Even when she was a little baby you still chose to call me a slut and to accuse me of sleeping with other men. On two occasions you squeezed me while I had Jessie in my arms. You squeezed until she was screaming her poor head off. One one occasion you punched me in the face while I was holding her. The police took out an AVO against you after you left two very graphic, gruesome voice messages telling me how you were going to kill me. And telling me about the 10-15 ‘uvver’ women you’d ‘fucked’, mistakenly thinking I’d give a shit after I’d calmly told you I didn’t love you. My focus was my newborn baby – you just never got it! But you think I should give you the time of day??
And I’ll never forget the afternoon you refused to get Jessie out of the car in 30+ degree heat. You had her locked in the hot car and she was bright red, screaming and dripping wet. We had to call police. I wanted her out but you just wanted to abuse me and call me names. Never again did I trust you with her, even to drop her home, and visit changeovers were moved to Ashfield Police Station, and you stopped coming to get her altogether. 10 out of 40 recorded visits you attended. Not a single one without incident.

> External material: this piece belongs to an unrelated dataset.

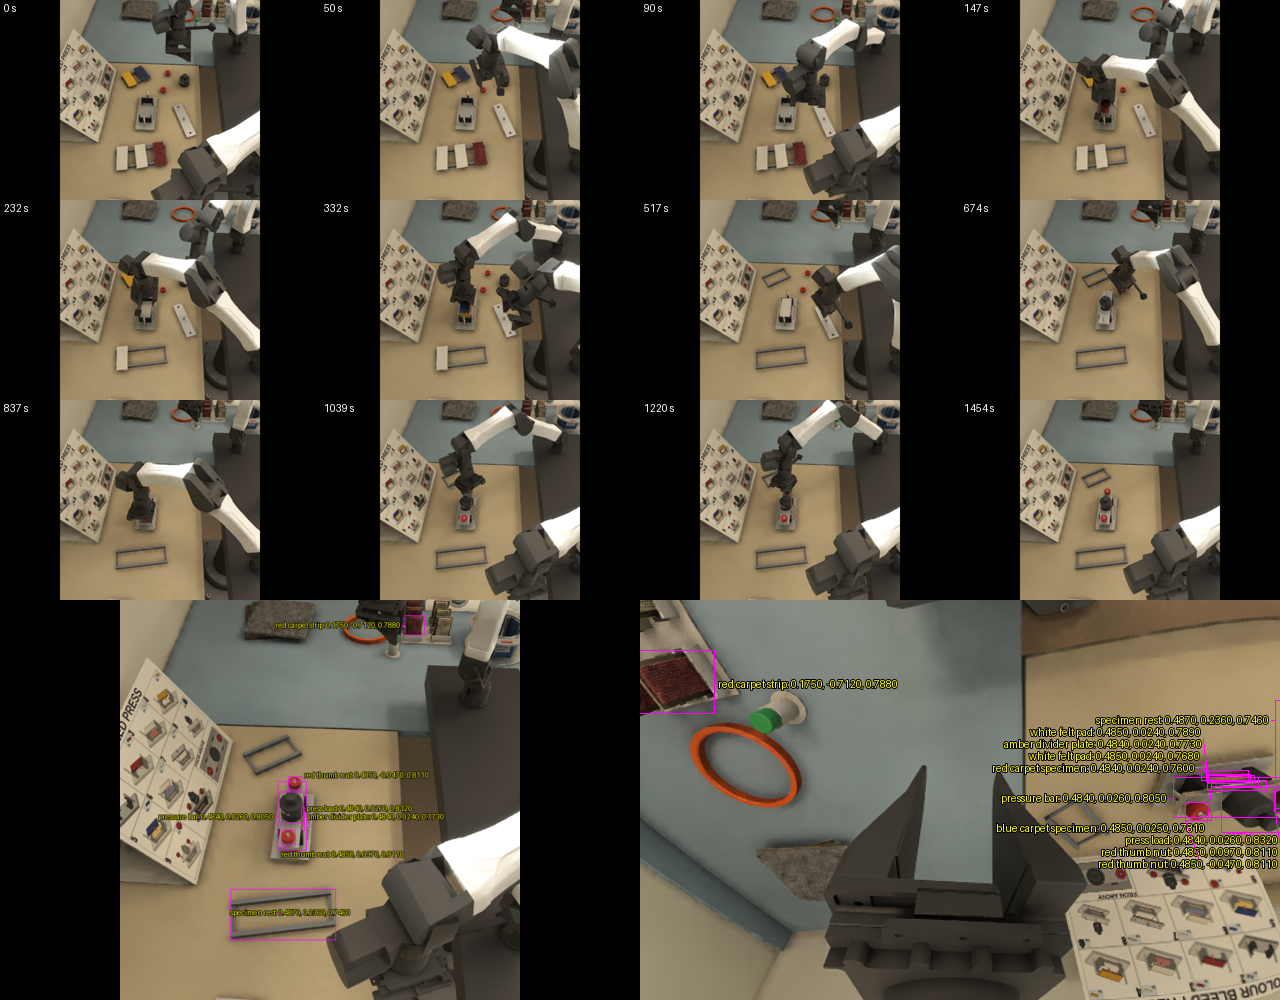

As you said when you were here, no-one in your family was going to have contact with Jessie if you weren’t. I despise you for all you have robbed her of, and for hurting her the way you have. And I despise you for treating me the way you have, and for believing you have the right to do so. Again, I’m upholding my right to not accept your treatment.
I will NEVER again give you the time of day.
Please remember this is my final farewell.
I won’t ever get caught up in your cycle of abuse again.